I have a few fans who have contacted me, a Street Team who has helped spread the word about my work, several websites and blogs that have published reviews for my novels, LETHAL OBSESSION, and its sequel, HELPLESS, and some friends and colleagues who have offered me advice and help with marketing.

Yet I've not been able to respond to any of them for weeks now, to tell anyone about any of it, to even log onto Facebook or Twitter or my email account.

Until today.

I cannot describe to you how awful I feel, as if I've let people down, turned my back on them for no apparent reason. The longer I went in silence, the worse I felt, and the worse I felt, the harder it's become to break that silence.

Let me try to explain. I'm not making excuses, not asking for sympathy or help, just for understanding.

I suffer from depression. Long-term clinical depression is what the counselor calls it. That's not a surprise – I've mentioned that before during a few interviews bloggers have done with me over the past year. I've known for years I've had it, was first diagnosed, officially, as suffering from the condition six years ago, though I knew, on some level, that was my problem long before then.

I'm not all that well-educated, at least formally, but I'm well-read and reasonably intelligent. I knew, years ago while working the carnival circuit down South, that something was wrong, and I was pretty certain what it was. A couple of years later, when it got really bad and I was having some dark, bad thoughts, a few coworkers all but dragged me into counseling.
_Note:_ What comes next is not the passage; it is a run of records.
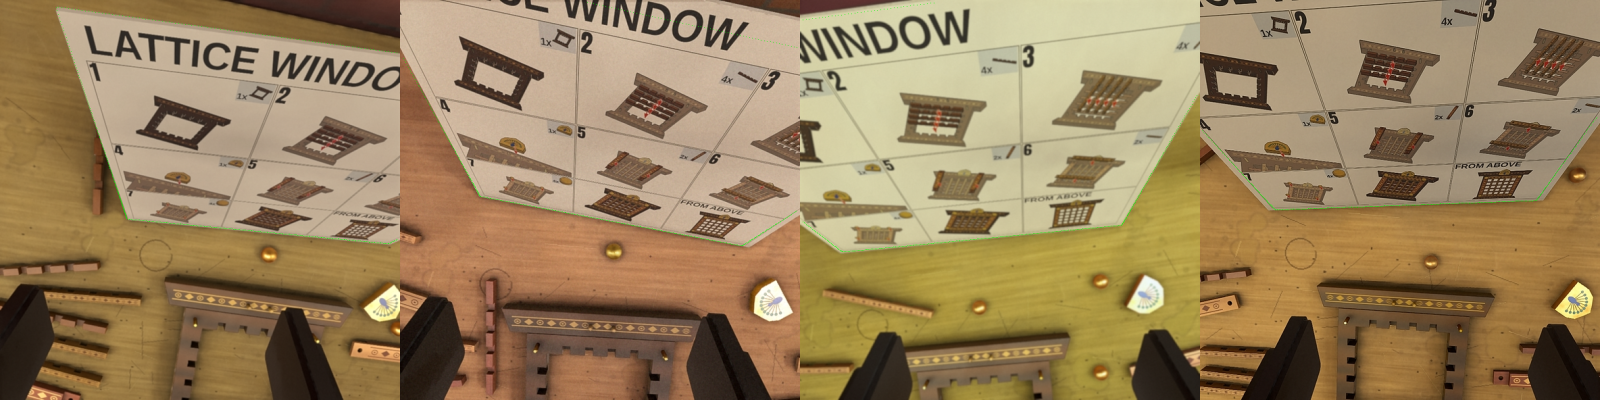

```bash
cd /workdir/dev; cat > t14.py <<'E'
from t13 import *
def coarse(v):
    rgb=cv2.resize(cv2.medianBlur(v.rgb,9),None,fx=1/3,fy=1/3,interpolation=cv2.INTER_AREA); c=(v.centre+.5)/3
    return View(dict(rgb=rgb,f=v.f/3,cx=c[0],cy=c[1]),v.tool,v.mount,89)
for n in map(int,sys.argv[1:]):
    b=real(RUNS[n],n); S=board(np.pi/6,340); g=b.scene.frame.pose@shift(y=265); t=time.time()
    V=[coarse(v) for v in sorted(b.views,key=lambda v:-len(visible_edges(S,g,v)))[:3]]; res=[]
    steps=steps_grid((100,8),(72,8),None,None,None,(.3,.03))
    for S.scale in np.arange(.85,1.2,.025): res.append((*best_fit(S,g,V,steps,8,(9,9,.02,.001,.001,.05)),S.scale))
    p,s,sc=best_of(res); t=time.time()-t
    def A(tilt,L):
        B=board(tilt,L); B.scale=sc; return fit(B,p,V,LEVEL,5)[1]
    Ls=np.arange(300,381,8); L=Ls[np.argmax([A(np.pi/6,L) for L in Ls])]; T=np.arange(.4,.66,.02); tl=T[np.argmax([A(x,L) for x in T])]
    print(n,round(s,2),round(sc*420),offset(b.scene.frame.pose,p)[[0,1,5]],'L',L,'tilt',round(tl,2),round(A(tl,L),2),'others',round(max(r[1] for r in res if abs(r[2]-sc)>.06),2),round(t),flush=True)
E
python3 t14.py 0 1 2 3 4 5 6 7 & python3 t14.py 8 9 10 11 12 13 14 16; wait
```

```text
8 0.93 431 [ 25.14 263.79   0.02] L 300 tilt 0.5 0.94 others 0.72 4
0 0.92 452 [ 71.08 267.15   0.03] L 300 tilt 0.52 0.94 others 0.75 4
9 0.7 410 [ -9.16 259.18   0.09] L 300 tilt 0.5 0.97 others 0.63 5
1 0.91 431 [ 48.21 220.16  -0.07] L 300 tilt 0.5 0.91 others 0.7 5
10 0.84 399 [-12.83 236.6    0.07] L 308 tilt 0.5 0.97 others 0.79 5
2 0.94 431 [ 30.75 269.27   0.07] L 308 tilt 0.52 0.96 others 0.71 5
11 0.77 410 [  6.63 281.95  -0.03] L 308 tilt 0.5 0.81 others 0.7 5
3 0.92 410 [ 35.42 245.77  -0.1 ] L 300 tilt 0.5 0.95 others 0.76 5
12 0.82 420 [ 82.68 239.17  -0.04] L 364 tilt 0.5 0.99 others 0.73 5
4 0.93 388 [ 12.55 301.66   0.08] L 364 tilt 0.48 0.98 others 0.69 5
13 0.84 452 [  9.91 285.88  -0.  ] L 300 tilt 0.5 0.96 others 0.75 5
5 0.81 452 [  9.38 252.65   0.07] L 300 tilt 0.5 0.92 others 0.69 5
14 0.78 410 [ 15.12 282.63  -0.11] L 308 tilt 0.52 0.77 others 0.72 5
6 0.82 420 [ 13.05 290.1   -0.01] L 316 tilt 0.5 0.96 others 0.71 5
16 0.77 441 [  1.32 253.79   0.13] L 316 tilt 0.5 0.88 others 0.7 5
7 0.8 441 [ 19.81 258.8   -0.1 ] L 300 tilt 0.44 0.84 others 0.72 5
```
I don't think I would have done anything drastic, but we'll never know. For that I'm eternally thankful to those people who cared enough to see that I got the help I desperately needed at that time.

I don't know if you understand what depression is. I'm not talking about the times when someone feels a little down, when problems in life make the going a little rough for a while.

Clinical depression, to use that term, is a disease. While I don't like to use the term mental illness because of the stigma attached to that phrase, in truth clinical depression is a mental illness. It results from a chemical imbalance in the brain. If you have a broken arm, you can't just snap out of it, decide your arm's going to be okay and go on your merry way. Depression is a lot like that – it's a real, honest-to-God physical ailment, something is wrong and you can't just snap out of it or get over it.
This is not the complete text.